Pourtant, cette entité est la propriété depuis seulement deux ans du Gardois JCST Holding et complète ainsi les marques déjà dans l'escarcelle du groupe en matière de décoration : Athezza, la Maison Pichon et SOME Slow Concept.
« La situation économique française est compliquée et sur le secteur de la décoration, le marché n'a pas suivi l'augmentation des prix avec l'inflation, décrypte le dirigeant. Notre stratégie est celle du développement à l'international : nous avons recréé la licence au Japon, nous nous implantons en Corée du Sud, à Taiwan et Shanghai, au Qatar et en Arabie Saoudite en 2025. Mais le chiffre d'affaires n'est pas au rendez-vous et nous avons besoin de temps. »

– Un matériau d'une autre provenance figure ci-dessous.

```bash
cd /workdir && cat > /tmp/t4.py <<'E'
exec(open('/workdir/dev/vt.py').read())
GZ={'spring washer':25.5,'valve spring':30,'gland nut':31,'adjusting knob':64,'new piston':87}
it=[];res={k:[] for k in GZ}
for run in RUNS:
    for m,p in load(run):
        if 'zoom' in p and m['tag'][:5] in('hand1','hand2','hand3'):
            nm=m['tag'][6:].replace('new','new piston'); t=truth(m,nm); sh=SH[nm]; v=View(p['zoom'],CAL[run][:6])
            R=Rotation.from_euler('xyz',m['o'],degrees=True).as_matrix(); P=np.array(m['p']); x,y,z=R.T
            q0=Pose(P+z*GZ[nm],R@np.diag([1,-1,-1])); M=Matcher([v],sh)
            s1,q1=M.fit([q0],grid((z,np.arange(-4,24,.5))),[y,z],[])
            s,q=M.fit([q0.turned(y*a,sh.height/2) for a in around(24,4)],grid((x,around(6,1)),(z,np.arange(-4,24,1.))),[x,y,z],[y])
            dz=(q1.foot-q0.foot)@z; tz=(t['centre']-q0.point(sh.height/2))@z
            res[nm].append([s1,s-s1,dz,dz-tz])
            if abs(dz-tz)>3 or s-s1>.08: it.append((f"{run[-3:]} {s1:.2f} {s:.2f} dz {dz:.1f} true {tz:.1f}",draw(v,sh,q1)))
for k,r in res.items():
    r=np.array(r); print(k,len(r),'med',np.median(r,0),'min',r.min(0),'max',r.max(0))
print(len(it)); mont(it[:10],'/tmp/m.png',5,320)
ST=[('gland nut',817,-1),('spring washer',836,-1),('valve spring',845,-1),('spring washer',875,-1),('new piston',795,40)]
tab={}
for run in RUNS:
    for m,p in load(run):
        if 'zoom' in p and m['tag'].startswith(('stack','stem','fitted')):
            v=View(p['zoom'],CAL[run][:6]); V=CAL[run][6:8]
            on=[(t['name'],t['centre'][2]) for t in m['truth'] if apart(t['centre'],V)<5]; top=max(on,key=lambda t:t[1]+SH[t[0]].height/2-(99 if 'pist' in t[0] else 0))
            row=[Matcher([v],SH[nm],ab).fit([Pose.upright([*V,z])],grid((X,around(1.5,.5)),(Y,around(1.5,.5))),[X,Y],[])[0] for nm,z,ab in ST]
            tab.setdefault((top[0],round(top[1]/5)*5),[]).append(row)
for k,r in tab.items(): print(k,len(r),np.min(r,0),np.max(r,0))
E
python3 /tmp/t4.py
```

Par ailleurs, la marque a fermé son point de vente en propre parisien, mais compte encore une boutique en franchise à Montpellier. « Nous réfléchissons à faire entrer un nouvel actionnaire car si l'entreprise ne fait pas de croissance, elle est vouée à disparaître ou à se faire racheter par des prédateurs chinois ou américains », craint Stéphane Torck .
Dans le même temps, certains sont déjà voués à disparaître, comme la start-up nantaise Ankore, qui propose depuis 2020 une gamme de vêtements recyclés, fabriquée en France, chez plusieurs sous-traitants français, mais aussi des partenaires portugais. « En 2023, la tendance à une consommation plus responsable a complètement dégringolé. Les petites marques françaises, éthiques et indépendantes ferment leurs portes les unes après les autres, dans l'indifférence des pouvoirs publics. Car rien n'est fait pour arrêter la fast fashion. Bien qu'elle supprime des emplois en France et en Europe (...) L'industrie textile française meurt à petit feu », témoigne Romain Durand, le fondateur d'Ankore.